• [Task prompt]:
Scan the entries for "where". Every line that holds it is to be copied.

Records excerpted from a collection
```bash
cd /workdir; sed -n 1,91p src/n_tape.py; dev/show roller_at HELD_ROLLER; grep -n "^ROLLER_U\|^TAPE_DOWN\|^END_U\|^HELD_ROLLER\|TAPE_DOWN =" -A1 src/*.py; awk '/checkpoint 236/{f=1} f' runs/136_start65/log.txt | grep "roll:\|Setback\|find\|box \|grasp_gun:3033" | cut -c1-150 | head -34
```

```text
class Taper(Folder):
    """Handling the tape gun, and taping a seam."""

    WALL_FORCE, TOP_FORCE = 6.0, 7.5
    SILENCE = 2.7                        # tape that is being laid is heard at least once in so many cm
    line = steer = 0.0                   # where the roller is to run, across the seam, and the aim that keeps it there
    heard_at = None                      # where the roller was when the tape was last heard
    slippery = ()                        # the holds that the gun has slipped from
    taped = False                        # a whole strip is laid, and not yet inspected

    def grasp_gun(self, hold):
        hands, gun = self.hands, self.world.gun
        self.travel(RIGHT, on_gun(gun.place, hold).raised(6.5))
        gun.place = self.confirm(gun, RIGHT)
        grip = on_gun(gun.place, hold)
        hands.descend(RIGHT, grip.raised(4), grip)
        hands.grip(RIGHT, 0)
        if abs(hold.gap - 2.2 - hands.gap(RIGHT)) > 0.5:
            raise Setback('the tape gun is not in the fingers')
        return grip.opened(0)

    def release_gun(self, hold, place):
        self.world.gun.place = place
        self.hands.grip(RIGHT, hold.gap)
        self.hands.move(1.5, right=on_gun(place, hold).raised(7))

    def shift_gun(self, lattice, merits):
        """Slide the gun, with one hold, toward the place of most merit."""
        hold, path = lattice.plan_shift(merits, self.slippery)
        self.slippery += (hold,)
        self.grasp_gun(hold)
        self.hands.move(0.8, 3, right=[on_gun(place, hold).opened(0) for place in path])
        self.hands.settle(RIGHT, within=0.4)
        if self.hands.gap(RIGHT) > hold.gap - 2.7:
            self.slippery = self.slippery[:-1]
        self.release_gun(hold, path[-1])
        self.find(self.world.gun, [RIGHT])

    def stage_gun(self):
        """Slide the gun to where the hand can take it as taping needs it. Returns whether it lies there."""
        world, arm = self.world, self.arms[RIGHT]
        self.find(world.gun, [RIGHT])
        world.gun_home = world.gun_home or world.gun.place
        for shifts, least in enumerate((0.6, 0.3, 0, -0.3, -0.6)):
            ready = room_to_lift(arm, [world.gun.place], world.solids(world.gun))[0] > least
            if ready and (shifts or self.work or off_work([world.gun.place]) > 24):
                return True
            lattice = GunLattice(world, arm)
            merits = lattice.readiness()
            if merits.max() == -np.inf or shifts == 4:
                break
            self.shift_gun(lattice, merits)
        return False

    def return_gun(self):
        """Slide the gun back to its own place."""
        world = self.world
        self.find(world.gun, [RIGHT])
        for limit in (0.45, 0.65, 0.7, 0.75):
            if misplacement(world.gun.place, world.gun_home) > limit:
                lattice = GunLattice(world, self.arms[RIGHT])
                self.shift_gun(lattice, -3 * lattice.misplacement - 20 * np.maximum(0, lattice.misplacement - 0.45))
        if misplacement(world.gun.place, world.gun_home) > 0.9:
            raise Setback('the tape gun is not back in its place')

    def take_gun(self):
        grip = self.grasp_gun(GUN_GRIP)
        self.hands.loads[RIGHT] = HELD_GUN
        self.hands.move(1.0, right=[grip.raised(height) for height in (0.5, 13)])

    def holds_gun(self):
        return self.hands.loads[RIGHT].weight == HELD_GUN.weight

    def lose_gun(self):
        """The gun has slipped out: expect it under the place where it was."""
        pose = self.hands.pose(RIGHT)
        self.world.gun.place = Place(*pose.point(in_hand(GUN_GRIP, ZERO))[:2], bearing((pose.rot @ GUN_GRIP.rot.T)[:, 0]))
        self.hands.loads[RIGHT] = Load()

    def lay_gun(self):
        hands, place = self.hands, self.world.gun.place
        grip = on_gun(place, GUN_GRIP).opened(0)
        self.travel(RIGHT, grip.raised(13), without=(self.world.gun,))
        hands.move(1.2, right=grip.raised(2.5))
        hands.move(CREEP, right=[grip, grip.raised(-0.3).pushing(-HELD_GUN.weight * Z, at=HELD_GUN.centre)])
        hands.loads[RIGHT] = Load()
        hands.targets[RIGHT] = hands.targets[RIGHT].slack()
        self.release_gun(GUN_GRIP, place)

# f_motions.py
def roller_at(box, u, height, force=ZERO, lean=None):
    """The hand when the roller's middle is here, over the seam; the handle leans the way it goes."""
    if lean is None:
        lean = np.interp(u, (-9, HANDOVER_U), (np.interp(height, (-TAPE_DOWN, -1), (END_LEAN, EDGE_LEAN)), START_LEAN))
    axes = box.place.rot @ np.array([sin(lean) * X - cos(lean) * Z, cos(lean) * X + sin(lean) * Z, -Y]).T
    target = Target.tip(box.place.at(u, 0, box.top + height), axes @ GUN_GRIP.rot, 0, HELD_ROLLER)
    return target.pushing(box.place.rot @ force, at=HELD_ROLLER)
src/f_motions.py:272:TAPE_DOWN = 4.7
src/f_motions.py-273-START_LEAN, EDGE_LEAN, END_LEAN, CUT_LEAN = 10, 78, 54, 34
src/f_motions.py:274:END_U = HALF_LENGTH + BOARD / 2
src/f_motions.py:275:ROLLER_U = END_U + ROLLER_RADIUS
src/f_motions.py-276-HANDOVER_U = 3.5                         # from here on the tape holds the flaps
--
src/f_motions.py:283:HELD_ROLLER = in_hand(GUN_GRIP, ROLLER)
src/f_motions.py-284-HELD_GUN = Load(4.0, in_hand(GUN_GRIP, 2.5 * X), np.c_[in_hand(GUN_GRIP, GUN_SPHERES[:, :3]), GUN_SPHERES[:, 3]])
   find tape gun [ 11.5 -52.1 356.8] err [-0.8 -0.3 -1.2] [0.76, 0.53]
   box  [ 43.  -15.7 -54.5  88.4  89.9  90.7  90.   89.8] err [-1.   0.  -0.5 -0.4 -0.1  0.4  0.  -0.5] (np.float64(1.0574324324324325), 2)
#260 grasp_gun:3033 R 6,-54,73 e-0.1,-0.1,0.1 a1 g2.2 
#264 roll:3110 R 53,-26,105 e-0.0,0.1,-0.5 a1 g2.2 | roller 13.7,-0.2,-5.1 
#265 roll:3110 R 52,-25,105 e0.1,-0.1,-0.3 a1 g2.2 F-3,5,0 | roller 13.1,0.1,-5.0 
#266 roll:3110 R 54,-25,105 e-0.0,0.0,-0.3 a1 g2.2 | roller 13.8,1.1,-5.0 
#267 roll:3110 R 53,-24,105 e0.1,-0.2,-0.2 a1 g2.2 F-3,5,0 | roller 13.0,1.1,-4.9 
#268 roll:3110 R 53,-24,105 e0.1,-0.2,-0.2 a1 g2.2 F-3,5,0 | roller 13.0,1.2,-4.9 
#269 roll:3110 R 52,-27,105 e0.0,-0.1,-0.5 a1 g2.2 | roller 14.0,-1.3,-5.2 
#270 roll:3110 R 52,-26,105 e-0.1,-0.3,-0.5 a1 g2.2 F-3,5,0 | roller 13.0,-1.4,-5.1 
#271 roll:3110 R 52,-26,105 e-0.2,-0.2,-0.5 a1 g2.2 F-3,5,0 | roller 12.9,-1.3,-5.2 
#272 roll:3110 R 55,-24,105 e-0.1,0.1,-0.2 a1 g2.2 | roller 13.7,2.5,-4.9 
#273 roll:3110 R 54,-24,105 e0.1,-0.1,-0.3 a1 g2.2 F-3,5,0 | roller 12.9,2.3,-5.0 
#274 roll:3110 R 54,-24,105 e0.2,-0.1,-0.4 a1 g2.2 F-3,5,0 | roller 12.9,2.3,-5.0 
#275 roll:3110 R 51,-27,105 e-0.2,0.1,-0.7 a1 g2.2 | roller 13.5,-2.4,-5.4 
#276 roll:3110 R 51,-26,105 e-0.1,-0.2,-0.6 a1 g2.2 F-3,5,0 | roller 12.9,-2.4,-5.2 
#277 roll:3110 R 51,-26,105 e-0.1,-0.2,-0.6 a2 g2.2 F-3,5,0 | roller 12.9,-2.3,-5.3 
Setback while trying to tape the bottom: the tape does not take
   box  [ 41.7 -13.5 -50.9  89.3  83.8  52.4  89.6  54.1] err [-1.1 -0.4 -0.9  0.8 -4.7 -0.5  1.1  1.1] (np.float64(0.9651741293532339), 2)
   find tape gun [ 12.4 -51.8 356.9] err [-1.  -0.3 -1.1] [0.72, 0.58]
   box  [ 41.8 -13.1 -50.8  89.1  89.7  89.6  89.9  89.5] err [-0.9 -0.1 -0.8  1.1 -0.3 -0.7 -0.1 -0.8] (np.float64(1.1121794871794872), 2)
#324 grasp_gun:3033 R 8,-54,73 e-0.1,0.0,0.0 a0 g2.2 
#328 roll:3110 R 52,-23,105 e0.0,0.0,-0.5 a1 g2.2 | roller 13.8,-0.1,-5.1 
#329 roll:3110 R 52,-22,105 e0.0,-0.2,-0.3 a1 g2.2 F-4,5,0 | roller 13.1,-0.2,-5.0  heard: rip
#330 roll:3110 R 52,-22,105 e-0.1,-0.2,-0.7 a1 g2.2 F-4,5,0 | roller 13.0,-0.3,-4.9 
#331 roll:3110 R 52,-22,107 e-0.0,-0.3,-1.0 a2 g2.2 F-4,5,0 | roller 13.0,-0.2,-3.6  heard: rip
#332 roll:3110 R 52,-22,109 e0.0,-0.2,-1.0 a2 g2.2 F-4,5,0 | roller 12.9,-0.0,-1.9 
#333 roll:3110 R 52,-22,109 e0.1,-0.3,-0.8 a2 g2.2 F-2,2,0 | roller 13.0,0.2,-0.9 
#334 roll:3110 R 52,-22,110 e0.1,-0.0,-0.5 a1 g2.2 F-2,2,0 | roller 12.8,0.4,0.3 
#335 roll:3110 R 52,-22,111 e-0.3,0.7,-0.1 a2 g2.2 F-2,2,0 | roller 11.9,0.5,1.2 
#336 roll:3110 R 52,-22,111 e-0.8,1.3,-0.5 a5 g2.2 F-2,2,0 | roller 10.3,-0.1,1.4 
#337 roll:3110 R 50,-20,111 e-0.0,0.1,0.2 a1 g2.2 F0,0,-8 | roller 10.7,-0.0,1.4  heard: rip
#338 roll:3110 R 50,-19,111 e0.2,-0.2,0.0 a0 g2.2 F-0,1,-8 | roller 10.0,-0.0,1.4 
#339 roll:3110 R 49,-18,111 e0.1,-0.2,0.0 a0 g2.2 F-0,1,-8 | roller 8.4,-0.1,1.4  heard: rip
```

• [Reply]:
    line = steer = 0.0                   # where the roller is to run, across the seam, and the aim that keeps it there
    heard_at = None                      # where the roller was when the tape was last heard
        """Slide the gun to where the hand can take it as taping needs it. Returns whether it lies there."""
        """The gun has slipped out: expect it under the place where it was."""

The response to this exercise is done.